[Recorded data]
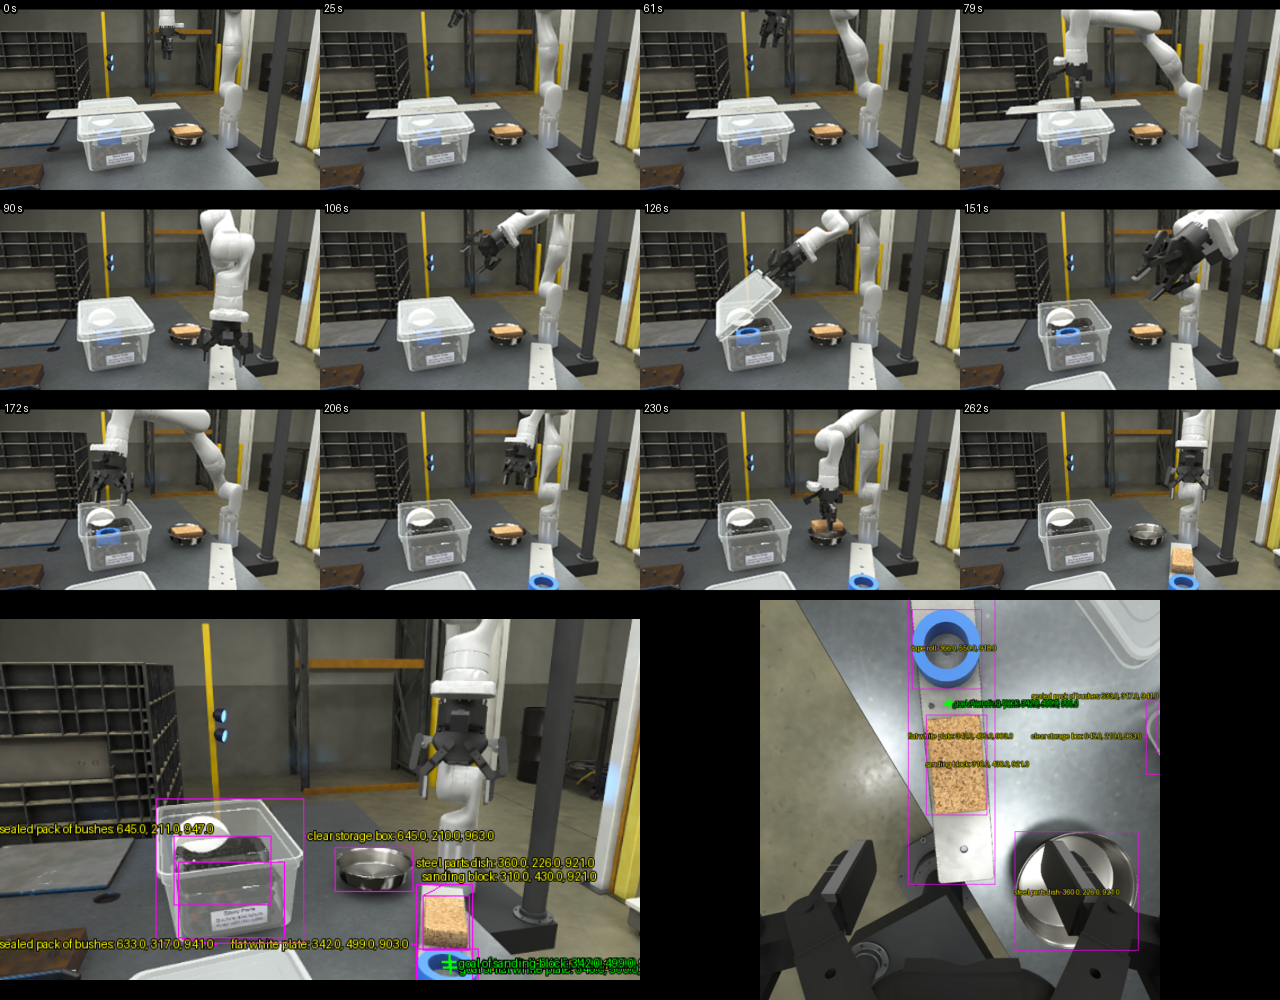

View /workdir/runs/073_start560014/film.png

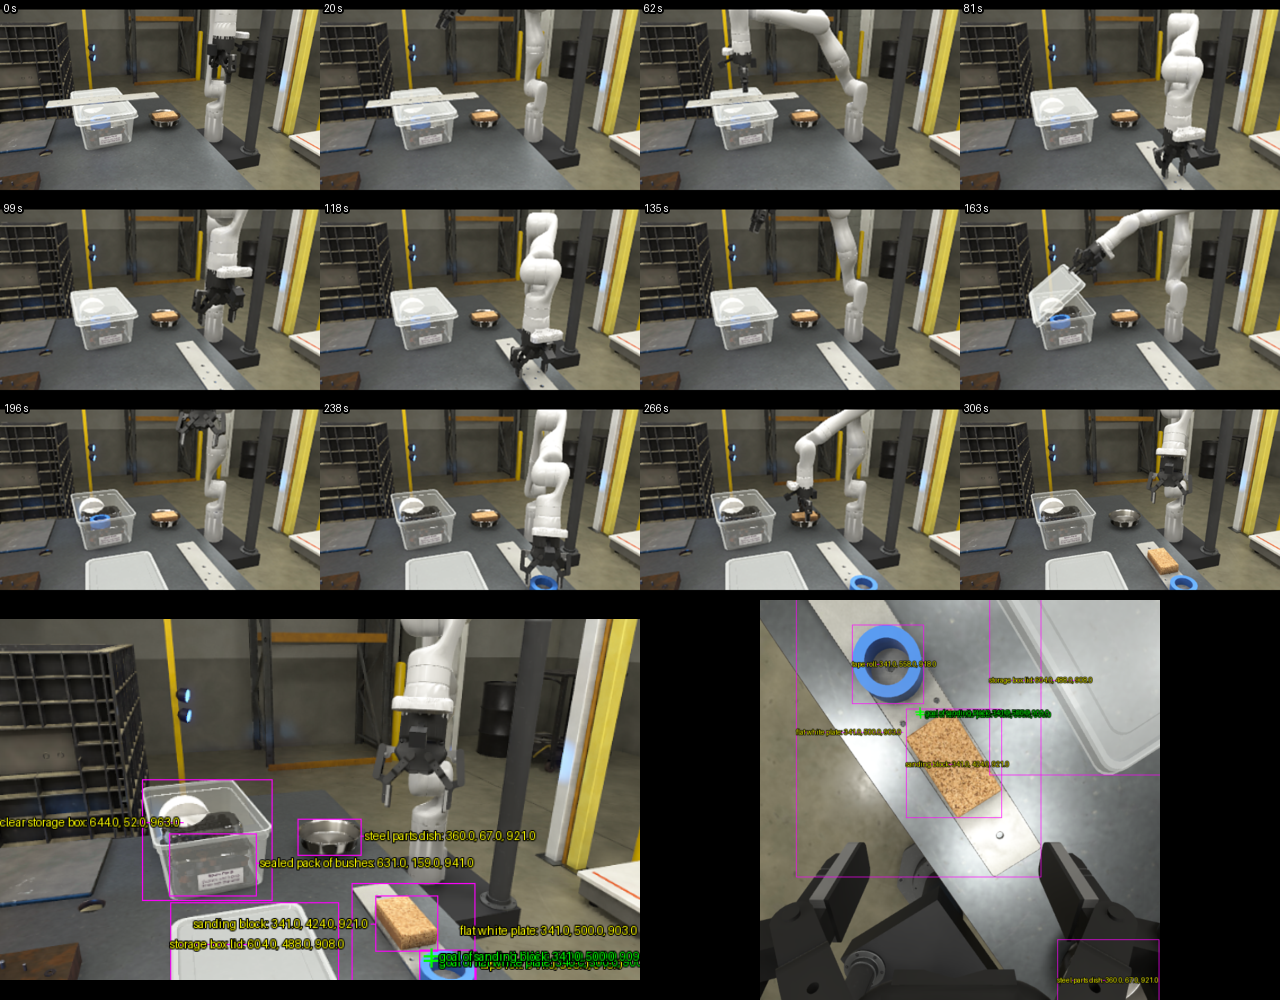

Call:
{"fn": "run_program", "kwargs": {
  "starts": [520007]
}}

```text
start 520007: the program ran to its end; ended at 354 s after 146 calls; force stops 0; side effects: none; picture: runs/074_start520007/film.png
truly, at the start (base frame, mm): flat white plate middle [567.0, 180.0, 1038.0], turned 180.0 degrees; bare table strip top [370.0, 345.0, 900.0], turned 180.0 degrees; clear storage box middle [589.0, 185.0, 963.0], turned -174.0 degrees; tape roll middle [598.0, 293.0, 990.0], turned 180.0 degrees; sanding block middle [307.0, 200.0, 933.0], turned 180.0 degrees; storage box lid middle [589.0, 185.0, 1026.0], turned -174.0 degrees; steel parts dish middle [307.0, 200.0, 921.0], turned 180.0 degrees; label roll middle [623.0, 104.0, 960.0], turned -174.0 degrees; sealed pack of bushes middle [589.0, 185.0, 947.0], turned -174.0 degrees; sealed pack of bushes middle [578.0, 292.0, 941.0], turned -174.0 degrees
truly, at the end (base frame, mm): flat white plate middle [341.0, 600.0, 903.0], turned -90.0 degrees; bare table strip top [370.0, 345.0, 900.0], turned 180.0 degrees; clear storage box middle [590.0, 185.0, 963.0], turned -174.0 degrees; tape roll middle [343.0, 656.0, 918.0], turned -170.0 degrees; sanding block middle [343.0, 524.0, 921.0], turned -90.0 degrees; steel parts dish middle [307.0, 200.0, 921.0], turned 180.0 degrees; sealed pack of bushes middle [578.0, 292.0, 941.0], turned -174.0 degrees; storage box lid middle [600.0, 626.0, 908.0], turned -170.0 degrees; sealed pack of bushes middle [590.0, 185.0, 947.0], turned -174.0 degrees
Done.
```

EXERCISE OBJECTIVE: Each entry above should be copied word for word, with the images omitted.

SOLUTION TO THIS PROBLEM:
View /workdir/runs/073_start560014/film.png


Call:
{"fn": "run_program", "kwargs": {
  "starts": [520007]
}}

```text
start 520007: the program ran to its end; ended at 354 s after 146 calls; force stops 0; side effects: none; picture: runs/074_start520007/film.png
truly, at the start (base frame, mm): flat white plate middle [567.0, 180.0, 1038.0], turned 180.0 degrees; bare table strip top [370.0, 345.0, 900.0], turned 180.0 degrees; clear storage box middle [589.0, 185.0, 963.0], turned -174.0 degrees; tape roll middle [598.0, 293.0, 990.0], turned 180.0 degrees; sanding block middle [307.0, 200.0, 933.0], turned 180.0 degrees; storage box lid middle [589.0, 185.0, 1026.0], turned -174.0 degrees; steel parts dish middle [307.0, 200.0, 921.0], turned 180.0 degrees; label roll middle [623.0, 104.0, 960.0], turned -174.0 degrees; sealed pack of bushes middle [589.0, 185.0, 947.0], turned -174.0 degrees; sealed pack of bushes middle [578.0, 292.0, 941.0], turned -174.0 degrees
truly, at the end (base frame, mm): flat white plate middle [341.0, 600.0, 903.0], turned -90.0 degrees; bare table strip top [370.0, 345.0, 900.0], turned 180.0 degrees; clear storage box middle [590.0, 185.0, 963.0], turned -174.0 degrees; tape roll middle [343.0, 656.0, 918.0], turned -170.0 degrees; sanding block middle [343.0, 524.0, 921.0], turned -90.0 degrees; steel parts dish middle [307.0, 200.0, 921.0], turned 180.0 degrees; sealed pack of bushes middle [578.0, 292.0, 941.0], turned -174.0 degrees; storage box lid middle [600.0, 626.0, 908.0], turned -170.0 degrees; sealed pack of bushes middle [590.0, 185.0, 947.0], turned -174.0 degrees
Done.
```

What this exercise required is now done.